Computer memory is simply a storage area for the program code and the data that program uses. Computer programs use RAM to write and retrieve information, allowing for fast data retrieval and manipulation.

How Much RAM is Enough?

Simply stated, the answer is, as much as possible. Keep in mind, though, once you've reached a certain upper limit, which is determined by the computer program(s) used, investment in more memory will see a diminished return.

Adding more memory is one of the best ways to maximize computer performance. If you compare 2 identical computer systems, the one with the most memory will over-all be the faster. More RAM allows the computer to place more program instructions into memory, relying less on the slower hard drive.
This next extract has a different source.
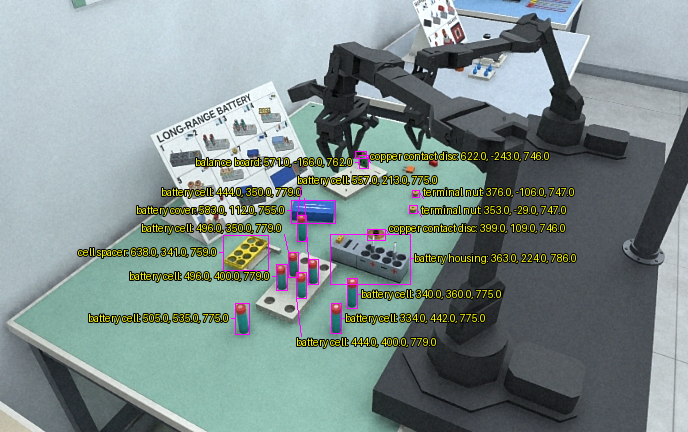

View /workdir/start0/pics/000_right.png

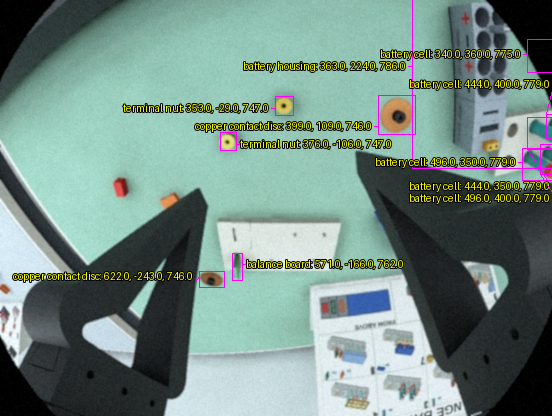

Think of 512 Megabytes (MB) as the base standard for a modern computer. With that you can multi-task (run several applications concurrently). For instance, you can check email and download MP3s, without noticeable sluggishness.

Some applications, however, are more memory-hungry than others. Graphics programs, for example, are notoriously greedy. Memory needs are further exagerated by the operating system used. Microsoft Windows is far more demanding than, say, Linux. Currently, most PCs use Windows, though.

Should you notice your computer slowing down, consider adding more memory. Before committing to that option, however, try de-fragmenting your hard drive with a utility (program) designed for that sole purpose. A fragmented hard drive is a common cause of stalled computer performance.

Types of RAM

Right now DDR SDRAM is the most popular memory module. DDR stands for Double Data Rate, which means that the memory can be accessed twice per clock-cycle. SDRAM, the acronym for Synchronous Data Random Access Memory, has been the standard for memory modules for nearly a decade.

To add memory to your computer, you must install modules with the correct contact layout. Before purchasing new memory, you must know which type your motherboard will accept. The most common form factors are 168 pin, 184 pin and 200 pin.

You'll also need to know whether there are slots available on your motherboard. If all the slots are already in use, you'll have to replace 1 or all of the current modules with higher capacity ones. If there is at least 1 free slot, you can simply buy a new memory module and insert it in the empty slot.

A word of caution: whereas some motherboards can accept either SDRAM or DDR SDRAM, the 2 types cannot be mixed. You must decide on 1 or the other. Check the motherboard manual first to determine which kind of memory your computer requires.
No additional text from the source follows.